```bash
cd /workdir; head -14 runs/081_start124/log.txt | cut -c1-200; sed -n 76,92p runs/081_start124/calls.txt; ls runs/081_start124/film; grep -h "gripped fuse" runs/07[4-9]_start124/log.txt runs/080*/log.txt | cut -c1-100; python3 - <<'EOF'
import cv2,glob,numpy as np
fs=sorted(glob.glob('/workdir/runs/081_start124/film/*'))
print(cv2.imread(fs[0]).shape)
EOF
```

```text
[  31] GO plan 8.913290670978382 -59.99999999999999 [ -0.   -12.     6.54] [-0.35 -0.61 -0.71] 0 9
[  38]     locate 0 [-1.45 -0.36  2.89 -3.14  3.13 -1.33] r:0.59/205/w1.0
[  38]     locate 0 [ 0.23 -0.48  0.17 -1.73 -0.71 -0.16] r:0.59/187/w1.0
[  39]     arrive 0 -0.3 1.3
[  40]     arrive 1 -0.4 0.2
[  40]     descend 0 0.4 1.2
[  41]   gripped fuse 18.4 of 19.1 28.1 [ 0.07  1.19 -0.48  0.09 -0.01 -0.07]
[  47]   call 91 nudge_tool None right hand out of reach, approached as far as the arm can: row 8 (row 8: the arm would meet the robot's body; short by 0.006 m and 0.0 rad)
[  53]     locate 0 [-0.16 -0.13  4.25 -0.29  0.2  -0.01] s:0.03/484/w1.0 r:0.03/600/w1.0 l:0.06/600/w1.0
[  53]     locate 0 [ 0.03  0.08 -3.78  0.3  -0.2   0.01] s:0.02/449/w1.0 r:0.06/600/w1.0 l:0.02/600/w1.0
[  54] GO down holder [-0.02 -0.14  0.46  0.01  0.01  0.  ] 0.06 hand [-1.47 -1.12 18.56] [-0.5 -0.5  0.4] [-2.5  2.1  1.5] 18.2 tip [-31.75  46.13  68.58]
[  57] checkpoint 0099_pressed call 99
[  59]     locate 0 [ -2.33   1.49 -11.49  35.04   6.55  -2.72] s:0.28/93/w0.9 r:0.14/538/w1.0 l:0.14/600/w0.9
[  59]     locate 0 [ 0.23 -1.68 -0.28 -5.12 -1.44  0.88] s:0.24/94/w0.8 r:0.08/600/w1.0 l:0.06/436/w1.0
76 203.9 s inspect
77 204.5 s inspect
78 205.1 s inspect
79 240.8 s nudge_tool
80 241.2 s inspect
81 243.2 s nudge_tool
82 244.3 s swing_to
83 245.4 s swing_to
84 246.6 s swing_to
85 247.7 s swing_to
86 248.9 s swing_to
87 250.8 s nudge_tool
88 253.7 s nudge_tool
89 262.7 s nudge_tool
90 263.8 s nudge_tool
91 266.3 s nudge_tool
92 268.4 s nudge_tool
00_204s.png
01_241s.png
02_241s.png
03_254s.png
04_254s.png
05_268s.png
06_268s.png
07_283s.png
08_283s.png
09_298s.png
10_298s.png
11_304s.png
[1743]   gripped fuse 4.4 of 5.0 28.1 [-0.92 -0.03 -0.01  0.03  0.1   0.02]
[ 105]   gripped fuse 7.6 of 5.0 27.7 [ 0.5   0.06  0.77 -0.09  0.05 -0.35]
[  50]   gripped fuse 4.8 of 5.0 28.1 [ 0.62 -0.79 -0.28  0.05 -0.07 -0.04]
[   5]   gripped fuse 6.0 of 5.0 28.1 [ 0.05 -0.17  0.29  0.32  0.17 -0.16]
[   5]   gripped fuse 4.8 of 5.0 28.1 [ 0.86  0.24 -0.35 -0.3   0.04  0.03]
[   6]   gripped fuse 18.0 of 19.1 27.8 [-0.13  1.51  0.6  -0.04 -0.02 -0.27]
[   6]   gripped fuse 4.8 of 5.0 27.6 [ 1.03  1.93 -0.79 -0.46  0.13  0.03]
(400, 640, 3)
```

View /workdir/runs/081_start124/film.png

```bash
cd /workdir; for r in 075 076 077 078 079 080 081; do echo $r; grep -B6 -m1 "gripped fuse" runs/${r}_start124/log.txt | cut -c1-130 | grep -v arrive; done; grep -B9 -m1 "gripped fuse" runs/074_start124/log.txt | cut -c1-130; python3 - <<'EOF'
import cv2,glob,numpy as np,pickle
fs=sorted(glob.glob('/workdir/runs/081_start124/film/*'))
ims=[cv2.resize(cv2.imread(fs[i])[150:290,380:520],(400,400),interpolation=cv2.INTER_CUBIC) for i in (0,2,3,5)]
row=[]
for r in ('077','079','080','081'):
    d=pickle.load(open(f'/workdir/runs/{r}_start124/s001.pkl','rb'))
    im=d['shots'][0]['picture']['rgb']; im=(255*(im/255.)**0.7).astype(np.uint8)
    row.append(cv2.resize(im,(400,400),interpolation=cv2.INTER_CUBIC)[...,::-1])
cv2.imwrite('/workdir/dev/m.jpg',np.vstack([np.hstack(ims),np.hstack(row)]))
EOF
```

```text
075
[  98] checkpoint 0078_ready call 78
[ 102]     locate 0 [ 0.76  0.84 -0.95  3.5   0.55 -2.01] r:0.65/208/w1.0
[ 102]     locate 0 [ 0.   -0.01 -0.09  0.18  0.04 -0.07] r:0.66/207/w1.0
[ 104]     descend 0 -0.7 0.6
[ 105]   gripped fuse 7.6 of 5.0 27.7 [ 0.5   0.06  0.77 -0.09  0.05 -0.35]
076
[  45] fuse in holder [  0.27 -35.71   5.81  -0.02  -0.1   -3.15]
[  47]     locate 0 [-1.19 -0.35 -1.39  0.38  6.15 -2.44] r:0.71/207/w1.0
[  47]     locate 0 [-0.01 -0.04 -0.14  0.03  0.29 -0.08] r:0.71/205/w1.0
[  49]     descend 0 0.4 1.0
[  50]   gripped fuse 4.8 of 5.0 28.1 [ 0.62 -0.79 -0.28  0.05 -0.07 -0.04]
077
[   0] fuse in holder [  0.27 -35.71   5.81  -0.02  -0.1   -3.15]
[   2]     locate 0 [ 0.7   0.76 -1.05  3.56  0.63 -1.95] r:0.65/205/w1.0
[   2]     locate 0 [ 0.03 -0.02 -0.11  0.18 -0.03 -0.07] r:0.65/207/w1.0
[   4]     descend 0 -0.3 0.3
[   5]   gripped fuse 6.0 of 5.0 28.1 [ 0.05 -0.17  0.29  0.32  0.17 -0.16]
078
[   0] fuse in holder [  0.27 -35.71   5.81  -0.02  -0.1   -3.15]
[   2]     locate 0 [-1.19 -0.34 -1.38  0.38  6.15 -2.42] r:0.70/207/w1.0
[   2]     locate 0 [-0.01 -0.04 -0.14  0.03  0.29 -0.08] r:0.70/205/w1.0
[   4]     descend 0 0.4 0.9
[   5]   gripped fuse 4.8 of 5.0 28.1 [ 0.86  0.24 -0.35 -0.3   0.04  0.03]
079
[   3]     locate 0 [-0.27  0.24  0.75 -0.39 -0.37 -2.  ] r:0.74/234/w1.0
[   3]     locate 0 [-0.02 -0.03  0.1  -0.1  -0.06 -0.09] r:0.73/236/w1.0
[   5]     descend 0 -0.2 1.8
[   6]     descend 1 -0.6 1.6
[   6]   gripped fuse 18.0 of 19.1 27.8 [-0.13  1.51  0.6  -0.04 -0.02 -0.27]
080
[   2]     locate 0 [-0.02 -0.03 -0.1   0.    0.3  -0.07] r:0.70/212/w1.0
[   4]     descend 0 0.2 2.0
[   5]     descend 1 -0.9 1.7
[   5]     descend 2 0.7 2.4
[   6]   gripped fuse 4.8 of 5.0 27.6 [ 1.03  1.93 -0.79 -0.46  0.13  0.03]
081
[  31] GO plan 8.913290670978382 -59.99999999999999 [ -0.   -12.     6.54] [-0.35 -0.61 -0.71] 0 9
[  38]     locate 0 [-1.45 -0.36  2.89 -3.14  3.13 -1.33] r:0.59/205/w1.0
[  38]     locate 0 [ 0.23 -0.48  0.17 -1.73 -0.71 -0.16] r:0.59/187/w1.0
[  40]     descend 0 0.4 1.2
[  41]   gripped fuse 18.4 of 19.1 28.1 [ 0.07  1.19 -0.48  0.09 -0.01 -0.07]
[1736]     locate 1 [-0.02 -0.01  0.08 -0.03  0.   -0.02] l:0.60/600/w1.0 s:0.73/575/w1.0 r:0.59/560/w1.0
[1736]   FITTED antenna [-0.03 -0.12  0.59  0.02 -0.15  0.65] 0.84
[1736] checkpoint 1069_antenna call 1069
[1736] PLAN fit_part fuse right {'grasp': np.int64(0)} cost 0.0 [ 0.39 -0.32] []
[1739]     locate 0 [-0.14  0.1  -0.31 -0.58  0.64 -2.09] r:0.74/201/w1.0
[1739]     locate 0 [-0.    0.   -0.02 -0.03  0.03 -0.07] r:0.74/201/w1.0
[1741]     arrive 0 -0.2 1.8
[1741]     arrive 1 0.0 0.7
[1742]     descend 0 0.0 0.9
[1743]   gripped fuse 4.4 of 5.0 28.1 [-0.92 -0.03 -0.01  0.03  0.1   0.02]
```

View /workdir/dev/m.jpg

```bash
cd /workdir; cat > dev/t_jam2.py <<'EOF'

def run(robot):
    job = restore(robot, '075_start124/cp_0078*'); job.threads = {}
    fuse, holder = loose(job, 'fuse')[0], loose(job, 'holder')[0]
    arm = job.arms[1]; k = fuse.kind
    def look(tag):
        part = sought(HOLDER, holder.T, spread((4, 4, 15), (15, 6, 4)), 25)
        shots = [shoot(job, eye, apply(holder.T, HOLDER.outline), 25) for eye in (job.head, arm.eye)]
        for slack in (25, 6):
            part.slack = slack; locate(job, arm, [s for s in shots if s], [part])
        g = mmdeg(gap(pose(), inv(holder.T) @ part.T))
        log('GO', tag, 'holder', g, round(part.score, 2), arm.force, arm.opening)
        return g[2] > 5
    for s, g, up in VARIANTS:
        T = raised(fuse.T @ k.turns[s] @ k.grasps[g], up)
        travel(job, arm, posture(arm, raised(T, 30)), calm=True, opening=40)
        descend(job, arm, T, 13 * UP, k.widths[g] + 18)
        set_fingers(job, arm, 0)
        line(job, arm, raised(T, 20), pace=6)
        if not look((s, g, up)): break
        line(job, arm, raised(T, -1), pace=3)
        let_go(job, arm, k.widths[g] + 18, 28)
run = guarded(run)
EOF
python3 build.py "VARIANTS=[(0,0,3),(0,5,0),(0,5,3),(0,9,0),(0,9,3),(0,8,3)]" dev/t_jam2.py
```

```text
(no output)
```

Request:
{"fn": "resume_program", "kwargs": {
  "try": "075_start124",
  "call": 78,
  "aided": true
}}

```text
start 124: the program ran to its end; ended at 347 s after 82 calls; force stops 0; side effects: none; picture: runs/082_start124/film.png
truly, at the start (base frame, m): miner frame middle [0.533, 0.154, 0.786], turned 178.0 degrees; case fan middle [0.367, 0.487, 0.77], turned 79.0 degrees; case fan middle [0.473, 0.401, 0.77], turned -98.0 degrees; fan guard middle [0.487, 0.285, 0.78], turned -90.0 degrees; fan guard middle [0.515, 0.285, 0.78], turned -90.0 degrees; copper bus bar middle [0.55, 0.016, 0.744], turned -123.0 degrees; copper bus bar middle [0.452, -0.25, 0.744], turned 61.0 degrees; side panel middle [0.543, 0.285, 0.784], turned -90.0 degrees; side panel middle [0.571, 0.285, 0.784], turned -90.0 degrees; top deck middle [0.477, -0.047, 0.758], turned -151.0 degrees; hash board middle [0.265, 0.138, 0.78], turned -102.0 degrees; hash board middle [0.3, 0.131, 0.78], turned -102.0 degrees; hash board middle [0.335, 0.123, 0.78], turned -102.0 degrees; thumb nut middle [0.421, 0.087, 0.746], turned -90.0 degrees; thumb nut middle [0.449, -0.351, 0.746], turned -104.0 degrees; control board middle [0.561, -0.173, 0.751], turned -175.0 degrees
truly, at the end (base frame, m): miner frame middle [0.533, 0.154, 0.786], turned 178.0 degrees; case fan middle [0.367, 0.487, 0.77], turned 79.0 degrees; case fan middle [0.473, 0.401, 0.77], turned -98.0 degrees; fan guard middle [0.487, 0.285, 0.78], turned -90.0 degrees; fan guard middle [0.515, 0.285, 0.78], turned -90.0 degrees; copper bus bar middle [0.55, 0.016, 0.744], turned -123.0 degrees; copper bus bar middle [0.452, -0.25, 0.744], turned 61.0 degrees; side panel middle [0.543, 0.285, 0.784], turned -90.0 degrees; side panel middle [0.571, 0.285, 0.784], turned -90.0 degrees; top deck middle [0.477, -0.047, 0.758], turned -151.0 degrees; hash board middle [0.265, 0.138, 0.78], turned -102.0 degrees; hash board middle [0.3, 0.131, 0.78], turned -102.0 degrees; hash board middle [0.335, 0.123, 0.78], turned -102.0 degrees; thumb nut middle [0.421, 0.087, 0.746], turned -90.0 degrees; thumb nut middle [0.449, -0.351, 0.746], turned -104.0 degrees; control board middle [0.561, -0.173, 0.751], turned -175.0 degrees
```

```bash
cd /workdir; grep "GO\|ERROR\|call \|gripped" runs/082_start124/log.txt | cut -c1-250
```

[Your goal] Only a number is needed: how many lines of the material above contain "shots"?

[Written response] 3